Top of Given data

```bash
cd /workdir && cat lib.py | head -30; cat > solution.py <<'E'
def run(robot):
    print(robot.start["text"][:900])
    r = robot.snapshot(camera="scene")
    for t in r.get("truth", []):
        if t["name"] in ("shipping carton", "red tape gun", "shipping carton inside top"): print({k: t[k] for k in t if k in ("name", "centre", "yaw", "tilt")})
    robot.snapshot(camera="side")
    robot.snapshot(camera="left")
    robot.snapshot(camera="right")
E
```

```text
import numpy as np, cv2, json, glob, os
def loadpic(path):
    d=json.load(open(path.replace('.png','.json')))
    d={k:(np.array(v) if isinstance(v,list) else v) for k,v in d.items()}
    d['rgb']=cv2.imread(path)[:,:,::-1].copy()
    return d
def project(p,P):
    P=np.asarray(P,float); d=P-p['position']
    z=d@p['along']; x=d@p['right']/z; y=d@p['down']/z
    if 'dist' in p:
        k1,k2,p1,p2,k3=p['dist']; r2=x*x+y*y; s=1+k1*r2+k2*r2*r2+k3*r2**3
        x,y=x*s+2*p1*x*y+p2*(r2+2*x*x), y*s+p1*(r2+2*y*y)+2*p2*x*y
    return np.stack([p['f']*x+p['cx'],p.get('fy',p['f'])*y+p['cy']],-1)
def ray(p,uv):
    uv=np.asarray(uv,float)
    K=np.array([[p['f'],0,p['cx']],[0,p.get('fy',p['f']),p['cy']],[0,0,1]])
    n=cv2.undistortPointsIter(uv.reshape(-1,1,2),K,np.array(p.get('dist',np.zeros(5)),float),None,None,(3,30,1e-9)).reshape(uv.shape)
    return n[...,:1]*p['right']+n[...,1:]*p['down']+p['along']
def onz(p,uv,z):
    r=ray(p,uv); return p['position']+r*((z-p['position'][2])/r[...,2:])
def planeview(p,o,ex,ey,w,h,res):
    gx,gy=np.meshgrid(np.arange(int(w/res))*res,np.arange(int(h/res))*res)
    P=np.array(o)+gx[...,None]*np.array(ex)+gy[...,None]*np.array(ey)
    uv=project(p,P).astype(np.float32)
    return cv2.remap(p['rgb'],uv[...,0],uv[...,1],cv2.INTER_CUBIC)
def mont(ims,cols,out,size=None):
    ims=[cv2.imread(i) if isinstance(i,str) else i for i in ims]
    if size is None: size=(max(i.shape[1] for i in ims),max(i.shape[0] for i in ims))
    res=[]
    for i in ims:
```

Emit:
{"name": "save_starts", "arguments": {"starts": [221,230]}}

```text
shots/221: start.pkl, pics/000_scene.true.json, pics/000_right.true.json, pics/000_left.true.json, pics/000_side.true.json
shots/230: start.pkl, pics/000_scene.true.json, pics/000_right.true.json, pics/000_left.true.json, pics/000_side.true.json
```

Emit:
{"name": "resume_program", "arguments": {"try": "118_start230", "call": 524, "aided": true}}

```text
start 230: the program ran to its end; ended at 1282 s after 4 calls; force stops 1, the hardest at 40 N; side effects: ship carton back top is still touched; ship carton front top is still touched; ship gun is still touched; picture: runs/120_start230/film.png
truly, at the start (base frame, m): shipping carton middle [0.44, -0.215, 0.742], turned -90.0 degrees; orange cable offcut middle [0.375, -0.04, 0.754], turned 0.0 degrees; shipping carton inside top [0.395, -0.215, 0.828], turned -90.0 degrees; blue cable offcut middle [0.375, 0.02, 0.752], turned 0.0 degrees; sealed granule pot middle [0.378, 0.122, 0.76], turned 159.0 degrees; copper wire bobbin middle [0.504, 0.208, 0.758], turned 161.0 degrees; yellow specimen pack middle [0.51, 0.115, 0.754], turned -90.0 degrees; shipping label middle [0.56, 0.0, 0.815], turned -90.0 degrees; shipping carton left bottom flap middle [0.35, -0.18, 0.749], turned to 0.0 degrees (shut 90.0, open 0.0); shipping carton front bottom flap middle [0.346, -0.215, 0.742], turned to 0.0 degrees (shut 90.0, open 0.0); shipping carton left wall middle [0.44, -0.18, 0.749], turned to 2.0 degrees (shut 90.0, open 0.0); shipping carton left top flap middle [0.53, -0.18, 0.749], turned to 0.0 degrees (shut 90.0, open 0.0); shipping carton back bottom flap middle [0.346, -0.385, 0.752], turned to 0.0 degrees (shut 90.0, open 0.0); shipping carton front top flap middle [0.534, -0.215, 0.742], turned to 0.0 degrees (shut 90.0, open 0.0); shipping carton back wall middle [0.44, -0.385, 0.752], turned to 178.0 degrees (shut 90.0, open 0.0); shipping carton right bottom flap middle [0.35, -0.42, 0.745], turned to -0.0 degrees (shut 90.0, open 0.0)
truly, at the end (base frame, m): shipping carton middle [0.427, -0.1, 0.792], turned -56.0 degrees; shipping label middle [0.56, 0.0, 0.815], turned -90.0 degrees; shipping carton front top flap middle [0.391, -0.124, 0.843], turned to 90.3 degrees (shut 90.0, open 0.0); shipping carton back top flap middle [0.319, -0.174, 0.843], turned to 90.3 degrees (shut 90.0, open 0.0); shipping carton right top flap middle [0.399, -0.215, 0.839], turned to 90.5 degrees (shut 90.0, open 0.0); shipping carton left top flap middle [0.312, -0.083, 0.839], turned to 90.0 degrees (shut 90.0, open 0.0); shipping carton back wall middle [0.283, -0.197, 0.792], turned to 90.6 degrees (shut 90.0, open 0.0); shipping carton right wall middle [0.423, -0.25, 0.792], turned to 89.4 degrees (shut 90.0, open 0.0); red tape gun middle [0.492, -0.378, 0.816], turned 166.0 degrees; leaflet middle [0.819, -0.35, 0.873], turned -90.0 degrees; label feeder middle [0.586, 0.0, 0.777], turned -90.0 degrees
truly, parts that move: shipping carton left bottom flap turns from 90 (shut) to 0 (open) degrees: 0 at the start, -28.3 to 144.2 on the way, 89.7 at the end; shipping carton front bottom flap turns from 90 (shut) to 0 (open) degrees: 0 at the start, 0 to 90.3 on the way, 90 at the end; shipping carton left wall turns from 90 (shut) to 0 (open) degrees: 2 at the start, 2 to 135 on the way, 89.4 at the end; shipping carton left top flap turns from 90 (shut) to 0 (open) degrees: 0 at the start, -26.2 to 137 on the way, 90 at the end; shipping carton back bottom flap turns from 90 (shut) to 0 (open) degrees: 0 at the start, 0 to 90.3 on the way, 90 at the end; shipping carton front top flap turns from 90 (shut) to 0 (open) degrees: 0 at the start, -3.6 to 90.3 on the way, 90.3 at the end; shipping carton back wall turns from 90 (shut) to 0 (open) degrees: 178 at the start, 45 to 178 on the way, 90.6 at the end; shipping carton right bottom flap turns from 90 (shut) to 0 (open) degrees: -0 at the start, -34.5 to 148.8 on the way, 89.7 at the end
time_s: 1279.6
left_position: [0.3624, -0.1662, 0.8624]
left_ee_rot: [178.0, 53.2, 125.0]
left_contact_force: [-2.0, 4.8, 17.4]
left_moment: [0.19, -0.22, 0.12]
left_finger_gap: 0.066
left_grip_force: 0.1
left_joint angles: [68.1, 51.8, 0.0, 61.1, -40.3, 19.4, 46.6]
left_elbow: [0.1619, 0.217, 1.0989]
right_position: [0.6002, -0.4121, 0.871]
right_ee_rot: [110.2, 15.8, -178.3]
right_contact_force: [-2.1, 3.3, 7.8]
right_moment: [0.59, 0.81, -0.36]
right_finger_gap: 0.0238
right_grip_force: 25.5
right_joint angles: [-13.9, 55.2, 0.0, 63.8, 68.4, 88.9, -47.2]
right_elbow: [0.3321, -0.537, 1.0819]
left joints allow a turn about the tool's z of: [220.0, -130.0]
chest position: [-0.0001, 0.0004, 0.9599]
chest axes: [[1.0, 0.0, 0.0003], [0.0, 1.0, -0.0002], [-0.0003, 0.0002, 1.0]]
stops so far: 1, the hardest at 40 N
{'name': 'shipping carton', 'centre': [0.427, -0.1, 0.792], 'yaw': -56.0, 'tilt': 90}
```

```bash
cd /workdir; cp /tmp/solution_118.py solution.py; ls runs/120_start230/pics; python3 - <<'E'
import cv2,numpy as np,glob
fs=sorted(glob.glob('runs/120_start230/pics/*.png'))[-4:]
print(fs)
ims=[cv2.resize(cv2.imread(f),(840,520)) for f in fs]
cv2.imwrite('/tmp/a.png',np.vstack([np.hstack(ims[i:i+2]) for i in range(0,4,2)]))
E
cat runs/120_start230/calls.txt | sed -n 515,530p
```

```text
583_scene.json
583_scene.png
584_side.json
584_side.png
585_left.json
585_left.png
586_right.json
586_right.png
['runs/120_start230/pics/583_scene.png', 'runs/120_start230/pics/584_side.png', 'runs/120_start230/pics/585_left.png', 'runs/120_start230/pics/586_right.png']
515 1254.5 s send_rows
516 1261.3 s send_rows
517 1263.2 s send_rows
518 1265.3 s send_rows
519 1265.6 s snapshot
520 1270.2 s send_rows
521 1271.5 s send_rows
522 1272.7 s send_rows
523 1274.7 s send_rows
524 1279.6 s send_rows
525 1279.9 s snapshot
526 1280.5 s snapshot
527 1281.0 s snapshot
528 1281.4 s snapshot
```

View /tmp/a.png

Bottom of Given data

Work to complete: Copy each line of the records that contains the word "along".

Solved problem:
    z=d@p['along']; x=d@p['right']/z; y=d@p['down']/z
    return n[...,:1]*p['right']+n[...,1:]*p['down']+p['along']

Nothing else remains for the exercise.